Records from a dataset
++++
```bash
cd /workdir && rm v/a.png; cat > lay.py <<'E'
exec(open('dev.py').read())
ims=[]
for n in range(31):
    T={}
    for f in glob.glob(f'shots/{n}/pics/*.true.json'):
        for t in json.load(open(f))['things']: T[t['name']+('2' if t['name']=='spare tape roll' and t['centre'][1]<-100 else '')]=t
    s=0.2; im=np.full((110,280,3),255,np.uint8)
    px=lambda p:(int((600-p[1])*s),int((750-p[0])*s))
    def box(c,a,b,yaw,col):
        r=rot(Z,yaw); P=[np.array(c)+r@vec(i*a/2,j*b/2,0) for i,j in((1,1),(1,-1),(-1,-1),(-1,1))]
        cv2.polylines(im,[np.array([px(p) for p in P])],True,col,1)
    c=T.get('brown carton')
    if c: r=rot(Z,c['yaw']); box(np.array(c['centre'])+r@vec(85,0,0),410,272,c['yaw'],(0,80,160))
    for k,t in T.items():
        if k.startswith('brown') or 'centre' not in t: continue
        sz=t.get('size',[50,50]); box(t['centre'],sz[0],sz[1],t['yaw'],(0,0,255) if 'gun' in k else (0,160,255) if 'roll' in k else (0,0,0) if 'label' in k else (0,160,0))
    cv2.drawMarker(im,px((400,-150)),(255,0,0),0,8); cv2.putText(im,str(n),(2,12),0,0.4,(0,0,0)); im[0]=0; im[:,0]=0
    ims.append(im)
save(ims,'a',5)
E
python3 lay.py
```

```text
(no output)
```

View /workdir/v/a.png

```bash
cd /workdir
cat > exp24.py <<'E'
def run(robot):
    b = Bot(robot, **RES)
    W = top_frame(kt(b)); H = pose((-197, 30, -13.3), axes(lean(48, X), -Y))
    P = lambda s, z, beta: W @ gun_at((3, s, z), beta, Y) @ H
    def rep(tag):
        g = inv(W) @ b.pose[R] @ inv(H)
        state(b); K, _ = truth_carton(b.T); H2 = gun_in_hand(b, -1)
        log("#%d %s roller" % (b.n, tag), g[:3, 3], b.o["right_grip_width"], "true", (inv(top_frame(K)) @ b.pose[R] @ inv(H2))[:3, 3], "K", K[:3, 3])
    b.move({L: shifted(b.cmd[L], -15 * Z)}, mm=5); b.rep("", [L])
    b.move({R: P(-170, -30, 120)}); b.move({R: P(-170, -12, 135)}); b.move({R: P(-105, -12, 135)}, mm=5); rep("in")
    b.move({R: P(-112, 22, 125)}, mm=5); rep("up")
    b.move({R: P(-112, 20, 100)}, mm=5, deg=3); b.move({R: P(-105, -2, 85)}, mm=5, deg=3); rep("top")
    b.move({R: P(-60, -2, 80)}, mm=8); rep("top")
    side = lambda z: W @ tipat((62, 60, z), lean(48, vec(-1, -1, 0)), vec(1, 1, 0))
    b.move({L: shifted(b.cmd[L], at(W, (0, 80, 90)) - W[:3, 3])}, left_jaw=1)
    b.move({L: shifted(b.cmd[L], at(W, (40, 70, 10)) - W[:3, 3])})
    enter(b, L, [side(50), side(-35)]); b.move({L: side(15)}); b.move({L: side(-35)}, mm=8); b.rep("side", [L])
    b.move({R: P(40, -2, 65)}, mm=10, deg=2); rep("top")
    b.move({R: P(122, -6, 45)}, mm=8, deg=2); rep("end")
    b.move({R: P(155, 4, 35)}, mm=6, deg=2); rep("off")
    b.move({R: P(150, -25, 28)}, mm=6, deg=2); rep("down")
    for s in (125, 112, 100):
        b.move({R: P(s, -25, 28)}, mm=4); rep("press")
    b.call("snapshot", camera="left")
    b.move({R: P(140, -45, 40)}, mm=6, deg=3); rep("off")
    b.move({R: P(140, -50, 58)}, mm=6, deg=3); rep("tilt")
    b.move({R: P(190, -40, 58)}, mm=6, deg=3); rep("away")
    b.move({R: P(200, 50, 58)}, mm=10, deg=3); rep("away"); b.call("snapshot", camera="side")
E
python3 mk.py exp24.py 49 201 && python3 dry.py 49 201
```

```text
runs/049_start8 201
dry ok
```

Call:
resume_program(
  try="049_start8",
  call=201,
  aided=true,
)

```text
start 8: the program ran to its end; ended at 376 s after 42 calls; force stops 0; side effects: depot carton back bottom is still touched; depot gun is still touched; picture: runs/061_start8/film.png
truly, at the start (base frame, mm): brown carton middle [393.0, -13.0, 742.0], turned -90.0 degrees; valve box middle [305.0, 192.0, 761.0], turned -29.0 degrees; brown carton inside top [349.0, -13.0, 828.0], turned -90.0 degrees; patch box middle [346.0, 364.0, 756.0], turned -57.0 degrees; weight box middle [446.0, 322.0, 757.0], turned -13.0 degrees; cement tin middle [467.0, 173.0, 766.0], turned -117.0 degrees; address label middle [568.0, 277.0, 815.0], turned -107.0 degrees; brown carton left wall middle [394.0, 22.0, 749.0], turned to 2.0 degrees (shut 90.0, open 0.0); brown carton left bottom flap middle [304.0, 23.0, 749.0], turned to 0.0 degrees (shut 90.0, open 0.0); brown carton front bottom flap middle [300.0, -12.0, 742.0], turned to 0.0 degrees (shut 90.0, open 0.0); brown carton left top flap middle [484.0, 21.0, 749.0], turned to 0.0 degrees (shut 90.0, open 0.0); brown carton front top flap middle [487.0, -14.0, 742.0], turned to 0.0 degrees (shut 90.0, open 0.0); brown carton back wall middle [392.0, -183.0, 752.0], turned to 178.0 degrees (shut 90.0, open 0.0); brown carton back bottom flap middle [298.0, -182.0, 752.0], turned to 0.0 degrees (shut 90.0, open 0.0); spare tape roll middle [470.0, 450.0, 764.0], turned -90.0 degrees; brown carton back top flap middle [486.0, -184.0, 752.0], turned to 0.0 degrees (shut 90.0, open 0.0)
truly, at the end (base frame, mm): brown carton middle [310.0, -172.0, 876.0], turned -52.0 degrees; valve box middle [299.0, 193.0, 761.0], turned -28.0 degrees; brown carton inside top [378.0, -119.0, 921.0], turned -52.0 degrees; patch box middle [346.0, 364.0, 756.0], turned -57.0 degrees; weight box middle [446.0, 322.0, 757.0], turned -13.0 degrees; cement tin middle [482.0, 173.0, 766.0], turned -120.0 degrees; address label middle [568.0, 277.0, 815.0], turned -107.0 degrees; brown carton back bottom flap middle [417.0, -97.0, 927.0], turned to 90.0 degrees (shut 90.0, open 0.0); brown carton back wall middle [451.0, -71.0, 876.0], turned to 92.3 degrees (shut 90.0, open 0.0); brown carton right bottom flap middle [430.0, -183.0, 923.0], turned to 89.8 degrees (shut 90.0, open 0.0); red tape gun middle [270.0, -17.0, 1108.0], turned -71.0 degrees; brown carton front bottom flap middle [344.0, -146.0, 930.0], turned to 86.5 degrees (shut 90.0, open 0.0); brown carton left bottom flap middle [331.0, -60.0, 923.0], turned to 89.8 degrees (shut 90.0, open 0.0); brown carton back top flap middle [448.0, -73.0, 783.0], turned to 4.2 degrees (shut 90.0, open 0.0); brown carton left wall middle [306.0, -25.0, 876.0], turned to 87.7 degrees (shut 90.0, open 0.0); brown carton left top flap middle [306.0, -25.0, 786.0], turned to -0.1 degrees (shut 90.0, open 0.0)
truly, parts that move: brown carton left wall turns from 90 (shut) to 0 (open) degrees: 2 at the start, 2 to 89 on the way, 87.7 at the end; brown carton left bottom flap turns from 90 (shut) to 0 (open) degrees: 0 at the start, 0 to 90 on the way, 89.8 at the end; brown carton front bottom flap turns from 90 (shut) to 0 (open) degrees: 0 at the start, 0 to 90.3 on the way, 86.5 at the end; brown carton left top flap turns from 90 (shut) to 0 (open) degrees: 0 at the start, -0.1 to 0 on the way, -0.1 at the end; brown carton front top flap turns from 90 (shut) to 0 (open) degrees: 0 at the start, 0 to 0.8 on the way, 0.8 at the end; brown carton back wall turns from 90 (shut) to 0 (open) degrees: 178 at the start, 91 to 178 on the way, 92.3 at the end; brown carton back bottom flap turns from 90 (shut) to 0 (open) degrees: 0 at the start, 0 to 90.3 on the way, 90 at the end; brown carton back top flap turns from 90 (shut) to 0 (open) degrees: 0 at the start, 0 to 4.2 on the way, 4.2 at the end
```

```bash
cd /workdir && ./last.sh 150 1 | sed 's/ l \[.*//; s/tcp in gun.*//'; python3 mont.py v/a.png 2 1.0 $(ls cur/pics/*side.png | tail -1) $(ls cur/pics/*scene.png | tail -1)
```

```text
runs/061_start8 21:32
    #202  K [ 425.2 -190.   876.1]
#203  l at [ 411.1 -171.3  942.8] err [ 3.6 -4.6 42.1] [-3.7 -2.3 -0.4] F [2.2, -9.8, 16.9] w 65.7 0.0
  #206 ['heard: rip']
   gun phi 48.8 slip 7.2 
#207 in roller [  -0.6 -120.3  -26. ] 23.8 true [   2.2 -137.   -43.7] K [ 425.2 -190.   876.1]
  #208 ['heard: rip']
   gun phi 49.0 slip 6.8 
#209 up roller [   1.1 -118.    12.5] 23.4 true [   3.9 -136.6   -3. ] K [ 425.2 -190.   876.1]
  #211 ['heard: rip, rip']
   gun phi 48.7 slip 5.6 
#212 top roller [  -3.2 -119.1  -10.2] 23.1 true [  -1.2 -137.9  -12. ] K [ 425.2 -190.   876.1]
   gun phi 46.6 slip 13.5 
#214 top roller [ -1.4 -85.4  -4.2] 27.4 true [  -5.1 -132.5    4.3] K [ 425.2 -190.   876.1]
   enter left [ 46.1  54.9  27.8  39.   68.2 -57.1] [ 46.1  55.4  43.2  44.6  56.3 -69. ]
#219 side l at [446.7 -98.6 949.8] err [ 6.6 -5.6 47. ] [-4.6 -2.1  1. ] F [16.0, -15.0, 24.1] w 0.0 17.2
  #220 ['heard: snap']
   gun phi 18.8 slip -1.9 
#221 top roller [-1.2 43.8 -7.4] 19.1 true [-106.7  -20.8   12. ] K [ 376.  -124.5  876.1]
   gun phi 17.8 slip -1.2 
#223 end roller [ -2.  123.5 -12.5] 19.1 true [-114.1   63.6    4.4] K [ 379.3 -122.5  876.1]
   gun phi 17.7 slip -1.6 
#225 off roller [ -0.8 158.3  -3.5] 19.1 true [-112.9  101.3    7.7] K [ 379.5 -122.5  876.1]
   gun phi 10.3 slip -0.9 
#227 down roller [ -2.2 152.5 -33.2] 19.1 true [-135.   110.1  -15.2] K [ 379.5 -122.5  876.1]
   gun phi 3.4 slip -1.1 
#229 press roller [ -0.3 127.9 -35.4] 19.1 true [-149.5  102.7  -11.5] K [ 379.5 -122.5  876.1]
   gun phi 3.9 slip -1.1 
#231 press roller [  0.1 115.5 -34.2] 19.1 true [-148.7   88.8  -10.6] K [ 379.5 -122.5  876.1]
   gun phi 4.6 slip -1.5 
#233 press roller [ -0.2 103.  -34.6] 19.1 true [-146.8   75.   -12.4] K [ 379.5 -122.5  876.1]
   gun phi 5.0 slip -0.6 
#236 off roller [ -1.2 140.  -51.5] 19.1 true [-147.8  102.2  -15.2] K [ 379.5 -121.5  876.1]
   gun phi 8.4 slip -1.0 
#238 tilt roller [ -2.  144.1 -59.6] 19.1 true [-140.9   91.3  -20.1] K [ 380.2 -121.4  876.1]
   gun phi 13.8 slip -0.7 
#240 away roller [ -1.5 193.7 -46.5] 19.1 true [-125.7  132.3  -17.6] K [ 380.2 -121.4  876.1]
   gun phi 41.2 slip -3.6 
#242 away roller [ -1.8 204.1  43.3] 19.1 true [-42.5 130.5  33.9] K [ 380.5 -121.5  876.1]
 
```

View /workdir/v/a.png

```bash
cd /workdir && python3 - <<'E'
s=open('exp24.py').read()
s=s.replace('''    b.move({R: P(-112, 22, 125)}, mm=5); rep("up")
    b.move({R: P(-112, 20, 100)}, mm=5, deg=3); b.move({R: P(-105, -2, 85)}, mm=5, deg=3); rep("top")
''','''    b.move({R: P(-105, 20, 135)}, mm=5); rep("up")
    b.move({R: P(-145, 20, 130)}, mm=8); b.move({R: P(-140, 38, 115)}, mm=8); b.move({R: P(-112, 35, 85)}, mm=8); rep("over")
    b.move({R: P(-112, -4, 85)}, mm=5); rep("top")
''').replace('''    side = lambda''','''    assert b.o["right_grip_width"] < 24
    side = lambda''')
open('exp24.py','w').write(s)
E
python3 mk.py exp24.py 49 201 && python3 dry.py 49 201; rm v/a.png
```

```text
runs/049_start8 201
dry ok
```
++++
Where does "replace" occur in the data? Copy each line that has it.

s=s.replace('''    b.move({R: P(-112, 22, 125)}, mm=5); rep("up")
''').replace('''    side = lambda''','''    assert b.o["right_grip_width"] < 24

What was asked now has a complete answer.